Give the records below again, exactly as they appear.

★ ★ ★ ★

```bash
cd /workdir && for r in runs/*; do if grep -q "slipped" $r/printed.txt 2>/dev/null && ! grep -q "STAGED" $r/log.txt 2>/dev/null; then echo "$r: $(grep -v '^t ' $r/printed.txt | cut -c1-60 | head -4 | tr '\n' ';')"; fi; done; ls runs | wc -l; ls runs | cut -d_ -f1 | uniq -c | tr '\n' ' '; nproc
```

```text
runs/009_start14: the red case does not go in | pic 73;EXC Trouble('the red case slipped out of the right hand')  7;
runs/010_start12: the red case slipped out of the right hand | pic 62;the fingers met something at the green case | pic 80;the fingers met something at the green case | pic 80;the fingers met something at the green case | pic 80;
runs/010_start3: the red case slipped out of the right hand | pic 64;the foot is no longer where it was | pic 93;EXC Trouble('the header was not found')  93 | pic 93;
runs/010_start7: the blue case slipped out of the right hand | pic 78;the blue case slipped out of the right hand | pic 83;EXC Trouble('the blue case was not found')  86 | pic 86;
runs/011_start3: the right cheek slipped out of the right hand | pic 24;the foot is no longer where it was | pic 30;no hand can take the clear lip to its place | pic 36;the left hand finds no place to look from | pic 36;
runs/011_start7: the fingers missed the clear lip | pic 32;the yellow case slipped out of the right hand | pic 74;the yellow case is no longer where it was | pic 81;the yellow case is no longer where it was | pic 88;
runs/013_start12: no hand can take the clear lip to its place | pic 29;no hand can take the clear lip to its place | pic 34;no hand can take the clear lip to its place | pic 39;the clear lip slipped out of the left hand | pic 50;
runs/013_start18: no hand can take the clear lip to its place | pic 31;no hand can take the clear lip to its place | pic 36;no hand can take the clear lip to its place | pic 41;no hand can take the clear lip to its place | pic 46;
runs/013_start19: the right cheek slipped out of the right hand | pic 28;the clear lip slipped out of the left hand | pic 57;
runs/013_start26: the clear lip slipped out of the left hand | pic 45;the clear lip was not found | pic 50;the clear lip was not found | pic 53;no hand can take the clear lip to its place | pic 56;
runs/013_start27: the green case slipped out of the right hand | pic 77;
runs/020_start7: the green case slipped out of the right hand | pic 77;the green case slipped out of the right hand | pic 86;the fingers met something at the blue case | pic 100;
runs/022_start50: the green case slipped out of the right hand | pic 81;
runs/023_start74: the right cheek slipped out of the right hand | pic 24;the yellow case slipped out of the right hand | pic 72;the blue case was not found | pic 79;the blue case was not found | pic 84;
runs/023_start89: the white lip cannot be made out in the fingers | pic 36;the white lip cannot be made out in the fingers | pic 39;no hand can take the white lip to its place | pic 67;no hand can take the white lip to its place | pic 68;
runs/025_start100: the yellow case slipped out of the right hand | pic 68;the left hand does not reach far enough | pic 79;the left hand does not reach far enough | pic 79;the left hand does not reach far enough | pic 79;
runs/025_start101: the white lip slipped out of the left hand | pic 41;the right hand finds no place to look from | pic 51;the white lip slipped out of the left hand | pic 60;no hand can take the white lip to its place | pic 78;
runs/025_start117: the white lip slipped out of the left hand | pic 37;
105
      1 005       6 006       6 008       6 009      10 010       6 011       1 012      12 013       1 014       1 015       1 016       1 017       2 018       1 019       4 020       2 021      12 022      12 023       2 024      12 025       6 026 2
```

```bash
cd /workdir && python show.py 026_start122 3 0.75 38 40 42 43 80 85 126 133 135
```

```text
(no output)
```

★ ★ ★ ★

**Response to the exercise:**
```bash
cd /workdir && for r in runs/*; do if grep -q "slipped" $r/printed.txt 2>/dev/null && ! grep -q "STAGED" $r/log.txt 2>/dev/null; then echo "$r: $(grep -v '^t ' $r/printed.txt | cut -c1-60 | head -4 | tr '\n' ';')"; fi; done; ls runs | wc -l; ls runs | cut -d_ -f1 | uniq -c | tr '\n' ' '; nproc
```

```text
runs/009_start14: the red case does not go in | pic 73;EXC Trouble('the red case slipped out of the right hand')  7;
runs/010_start12: the red case slipped out of the right hand | pic 62;the fingers met something at the green case | pic 80;the fingers met something at the green case | pic 80;the fingers met something at the green case | pic 80;
runs/010_start3: the red case slipped out of the right hand | pic 64;the foot is no longer where it was | pic 93;EXC Trouble('the header was not found')  93 | pic 93;
runs/010_start7: the blue case slipped out of the right hand | pic 78;the blue case slipped out of the right hand | pic 83;EXC Trouble('the blue case was not found')  86 | pic 86;
runs/011_start3: the right cheek slipped out of the right hand | pic 24;the foot is no longer where it was | pic 30;no hand can take the clear lip to its place | pic 36;the left hand finds no place to look from | pic 36;
runs/011_start7: the fingers missed the clear lip | pic 32;the yellow case slipped out of the right hand | pic 74;the yellow case is no longer where it was | pic 81;the yellow case is no longer where it was | pic 88;
runs/013_start12: no hand can take the clear lip to its place | pic 29;no hand can take the clear lip to its place | pic 34;no hand can take the clear lip to its place | pic 39;the clear lip slipped out of the left hand | pic 50;
runs/013_start18: no hand can take the clear lip to its place | pic 31;no hand can take the clear lip to its place | pic 36;no hand can take the clear lip to its place | pic 41;no hand can take the clear lip to its place | pic 46;
runs/013_start19: the right cheek slipped out of the right hand | pic 28;the clear lip slipped out of the left hand | pic 57;
runs/013_start26: the clear lip slipped out of the left hand | pic 45;the clear lip was not found | pic 50;the clear lip was not found | pic 53;no hand can take the clear lip to its place | pic 56;
runs/013_start27: the green case slipped out of the right hand | pic 77;
runs/020_start7: the green case slipped out of the right hand | pic 77;the green case slipped out of the right hand | pic 86;the fingers met something at the blue case | pic 100;
runs/022_start50: the green case slipped out of the right hand | pic 81;
runs/023_start74: the right cheek slipped out of the right hand | pic 24;the yellow case slipped out of the right hand | pic 72;the blue case was not found | pic 79;the blue case was not found | pic 84;
runs/023_start89: the white lip cannot be made out in the fingers | pic 36;the white lip cannot be made out in the fingers | pic 39;no hand can take the white lip to its place | pic 67;no hand can take the white lip to its place | pic 68;
runs/025_start100: the yellow case slipped out of the right hand | pic 68;the left hand does not reach far enough | pic 79;the left hand does not reach far enough | pic 79;the left hand does not reach far enough | pic 79;
runs/025_start101: the white lip slipped out of the left hand | pic 41;the right hand finds no place to look from | pic 51;the white lip slipped out of the left hand | pic 60;no hand can take the white lip to its place | pic 78;
runs/025_start117: the white lip slipped out of the left hand | pic 37;
105
      1 005       6 006       6 008       6 009      10 010       6 011       1 012      12 013       1 014       1 015       1 016       1 017       2 018       1 019       4 020       2 021      12 022      12 023       2 024      12 025       6 026 2
```

```bash
cd /workdir && python show.py 026_start122 3 0.75 38 40 42 43 80 85 126 133 135
```

```text
(no output)
```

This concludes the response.